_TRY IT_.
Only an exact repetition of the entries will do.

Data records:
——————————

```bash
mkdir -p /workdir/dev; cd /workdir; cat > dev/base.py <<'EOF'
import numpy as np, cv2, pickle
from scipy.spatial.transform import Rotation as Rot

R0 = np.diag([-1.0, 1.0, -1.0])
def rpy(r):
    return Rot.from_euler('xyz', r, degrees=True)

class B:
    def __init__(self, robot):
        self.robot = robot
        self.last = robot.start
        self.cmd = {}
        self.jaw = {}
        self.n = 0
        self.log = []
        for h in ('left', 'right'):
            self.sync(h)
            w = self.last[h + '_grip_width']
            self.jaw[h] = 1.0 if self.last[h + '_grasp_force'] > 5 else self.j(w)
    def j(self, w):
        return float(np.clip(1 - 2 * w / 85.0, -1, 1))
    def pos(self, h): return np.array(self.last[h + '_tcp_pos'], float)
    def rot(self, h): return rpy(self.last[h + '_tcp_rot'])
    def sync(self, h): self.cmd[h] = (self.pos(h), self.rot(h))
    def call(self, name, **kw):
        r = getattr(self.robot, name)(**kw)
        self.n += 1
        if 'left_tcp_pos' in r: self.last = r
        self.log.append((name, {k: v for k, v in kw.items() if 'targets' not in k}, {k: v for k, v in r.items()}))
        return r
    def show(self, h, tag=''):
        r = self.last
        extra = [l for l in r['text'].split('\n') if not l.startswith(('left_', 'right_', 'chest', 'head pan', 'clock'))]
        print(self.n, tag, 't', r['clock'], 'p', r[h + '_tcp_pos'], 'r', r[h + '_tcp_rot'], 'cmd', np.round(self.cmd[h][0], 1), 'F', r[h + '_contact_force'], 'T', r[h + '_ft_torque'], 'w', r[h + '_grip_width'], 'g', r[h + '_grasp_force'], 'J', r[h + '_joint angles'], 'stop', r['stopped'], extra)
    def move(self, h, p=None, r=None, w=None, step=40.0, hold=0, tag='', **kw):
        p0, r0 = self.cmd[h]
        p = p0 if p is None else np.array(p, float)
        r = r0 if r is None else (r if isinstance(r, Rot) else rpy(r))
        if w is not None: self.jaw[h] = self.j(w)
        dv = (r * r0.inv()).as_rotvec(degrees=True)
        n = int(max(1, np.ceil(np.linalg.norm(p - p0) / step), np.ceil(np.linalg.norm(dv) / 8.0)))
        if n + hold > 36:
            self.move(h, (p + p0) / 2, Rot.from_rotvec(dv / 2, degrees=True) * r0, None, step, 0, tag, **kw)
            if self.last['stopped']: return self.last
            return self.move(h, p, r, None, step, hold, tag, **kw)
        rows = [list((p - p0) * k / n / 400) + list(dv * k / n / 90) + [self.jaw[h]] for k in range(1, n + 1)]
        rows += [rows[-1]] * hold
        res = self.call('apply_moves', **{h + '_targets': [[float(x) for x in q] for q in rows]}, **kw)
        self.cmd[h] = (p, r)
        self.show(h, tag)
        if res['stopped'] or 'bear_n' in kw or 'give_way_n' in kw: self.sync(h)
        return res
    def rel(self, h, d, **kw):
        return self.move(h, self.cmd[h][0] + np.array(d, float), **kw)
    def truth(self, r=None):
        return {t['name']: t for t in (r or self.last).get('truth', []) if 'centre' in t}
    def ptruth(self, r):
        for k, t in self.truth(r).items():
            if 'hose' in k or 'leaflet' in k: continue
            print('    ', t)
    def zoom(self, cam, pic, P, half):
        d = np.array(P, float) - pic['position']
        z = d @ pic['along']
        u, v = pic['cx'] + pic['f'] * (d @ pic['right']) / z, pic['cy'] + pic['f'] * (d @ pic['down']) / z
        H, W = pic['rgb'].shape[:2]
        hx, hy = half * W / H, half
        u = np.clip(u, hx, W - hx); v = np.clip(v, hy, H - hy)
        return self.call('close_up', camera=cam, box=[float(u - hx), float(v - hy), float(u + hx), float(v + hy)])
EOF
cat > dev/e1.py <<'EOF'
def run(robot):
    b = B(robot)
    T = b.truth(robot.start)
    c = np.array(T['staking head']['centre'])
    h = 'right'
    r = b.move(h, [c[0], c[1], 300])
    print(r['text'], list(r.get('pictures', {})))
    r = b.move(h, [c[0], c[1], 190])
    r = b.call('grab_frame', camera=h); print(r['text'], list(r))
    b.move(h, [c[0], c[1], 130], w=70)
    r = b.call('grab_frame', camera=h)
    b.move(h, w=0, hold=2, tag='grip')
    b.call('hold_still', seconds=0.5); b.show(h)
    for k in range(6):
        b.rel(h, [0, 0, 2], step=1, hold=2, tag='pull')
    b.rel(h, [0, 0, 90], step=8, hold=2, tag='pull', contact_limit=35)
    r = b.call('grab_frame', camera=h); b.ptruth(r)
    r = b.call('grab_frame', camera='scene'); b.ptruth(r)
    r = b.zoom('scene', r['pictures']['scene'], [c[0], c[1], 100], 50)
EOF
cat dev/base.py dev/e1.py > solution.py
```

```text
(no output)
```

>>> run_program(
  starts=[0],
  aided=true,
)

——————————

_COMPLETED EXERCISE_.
```bash
mkdir -p /workdir/dev; cd /workdir; cat > dev/base.py <<'EOF'
import numpy as np, cv2, pickle
from scipy.spatial.transform import Rotation as Rot

R0 = np.diag([-1.0, 1.0, -1.0])
def rpy(r):
    return Rot.from_euler('xyz', r, degrees=True)

class B:
    def __init__(self, robot):
        self.robot = robot
        self.last = robot.start
        self.cmd = {}
        self.jaw = {}
        self.n = 0
        self.log = []
        for h in ('left', 'right'):
            self.sync(h)
            w = self.last[h + '_grip_width']
            self.jaw[h] = 1.0 if self.last[h + '_grasp_force'] > 5 else self.j(w)
    def j(self, w):
        return float(np.clip(1 - 2 * w / 85.0, -1, 1))
    def pos(self, h): return np.array(self.last[h + '_tcp_pos'], float)
    def rot(self, h): return rpy(self.last[h + '_tcp_rot'])
    def sync(self, h): self.cmd[h] = (self.pos(h), self.rot(h))
    def call(self, name, **kw):
        r = getattr(self.robot, name)(**kw)
        self.n += 1
        if 'left_tcp_pos' in r: self.last = r
        self.log.append((name, {k: v for k, v in kw.items() if 'targets' not in k}, {k: v for k, v in r.items()}))
        return r
    def show(self, h, tag=''):
        r = self.last
        extra = [l for l in r['text'].split('\n') if not l.startswith(('left_', 'right_', 'chest', 'head pan', 'clock'))]
        print(self.n, tag, 't', r['clock'], 'p', r[h + '_tcp_pos'], 'r', r[h + '_tcp_rot'], 'cmd', np.round(self.cmd[h][0], 1), 'F', r[h + '_contact_force'], 'T', r[h + '_ft_torque'], 'w', r[h + '_grip_width'], 'g', r[h + '_grasp_force'], 'J', r[h + '_joint angles'], 'stop', r['stopped'], extra)
    def move(self, h, p=None, r=None, w=None, step=40.0, hold=0, tag='', **kw):
        p0, r0 = self.cmd[h]
        p = p0 if p is None else np.array(p, float)
        r = r0 if r is None else (r if isinstance(r, Rot) else rpy(r))
        if w is not None: self.jaw[h] = self.j(w)
        dv = (r * r0.inv()).as_rotvec(degrees=True)
        n = int(max(1, np.ceil(np.linalg.norm(p - p0) / step), np.ceil(np.linalg.norm(dv) / 8.0)))
        if n + hold > 36:
            self.move(h, (p + p0) / 2, Rot.from_rotvec(dv / 2, degrees=True) * r0, None, step, 0, tag, **kw)
            if self.last['stopped']: return self.last
            return self.move(h, p, r, None, step, hold, tag, **kw)
        rows = [list((p - p0) * k / n / 400) + list(dv * k / n / 90) + [self.jaw[h]] for k in range(1, n + 1)]
        rows += [rows[-1]] * hold
        res = self.call('apply_moves', **{h + '_targets': [[float(x) for x in q] for q in rows]}, **kw)
        self.cmd[h] = (p, r)
        self.show(h, tag)
        if res['stopped'] or 'bear_n' in kw or 'give_way_n' in kw: self.sync(h)
        return res
    def rel(self, h, d, **kw):
        return self.move(h, self.cmd[h][0] + np.array(d, float), **kw)
    def truth(self, r=None):
        return {t['name']: t for t in (r or self.last).get('truth', []) if 'centre' in t}
    def ptruth(self, r):
        for k, t in self.truth(r).items():
            if 'hose' in k or 'leaflet' in k: continue
            print('    ', t)
    def zoom(self, cam, pic, P, half):
        d = np.array(P, float) - pic['position']
        z = d @ pic['along']
        u, v = pic['cx'] + pic['f'] * (d @ pic['right']) / z, pic['cy'] + pic['f'] * (d @ pic['down']) / z
        H, W = pic['rgb'].shape[:2]
        hx, hy = half * W / H, half
        u = np.clip(u, hx, W - hx); v = np.clip(v, hy, H - hy)
        return self.call('close_up', camera=cam, box=[float(u - hx), float(v - hy), float(u + hx), float(v + hy)])
EOF
cat > dev/e1.py <<'EOF'
def run(robot):
    b = B(robot)
    T = b.truth(robot.start)
    c = np.array(T['staking head']['centre'])
    h = 'right'
    r = b.move(h, [c[0], c[1], 300])
    print(r['text'], list(r.get('pictures', {})))
    r = b.move(h, [c[0], c[1], 190])
    r = b.call('grab_frame', camera=h); print(r['text'], list(r))
    b.move(h, [c[0], c[1], 130], w=70)
    r = b.call('grab_frame', camera=h)
    b.move(h, w=0, hold=2, tag='grip')
    b.call('hold_still', seconds=0.5); b.show(h)
    for k in range(6):
        b.rel(h, [0, 0, 2], step=1, hold=2, tag='pull')
    b.rel(h, [0, 0, 90], step=8, hold=2, tag='pull', contact_limit=35)
    r = b.call('grab_frame', camera=h); b.ptruth(r)
    r = b.call('grab_frame', camera='scene'); b.ptruth(r)
    r = b.zoom('scene', r['pictures']['scene'], [c[0], c[1], 100], 50)
EOF
cat dev/base.py dev/e1.py > solution.py
```

```text
(no output)
```

>>> run_program(
  starts=[0],
  aided=true,
)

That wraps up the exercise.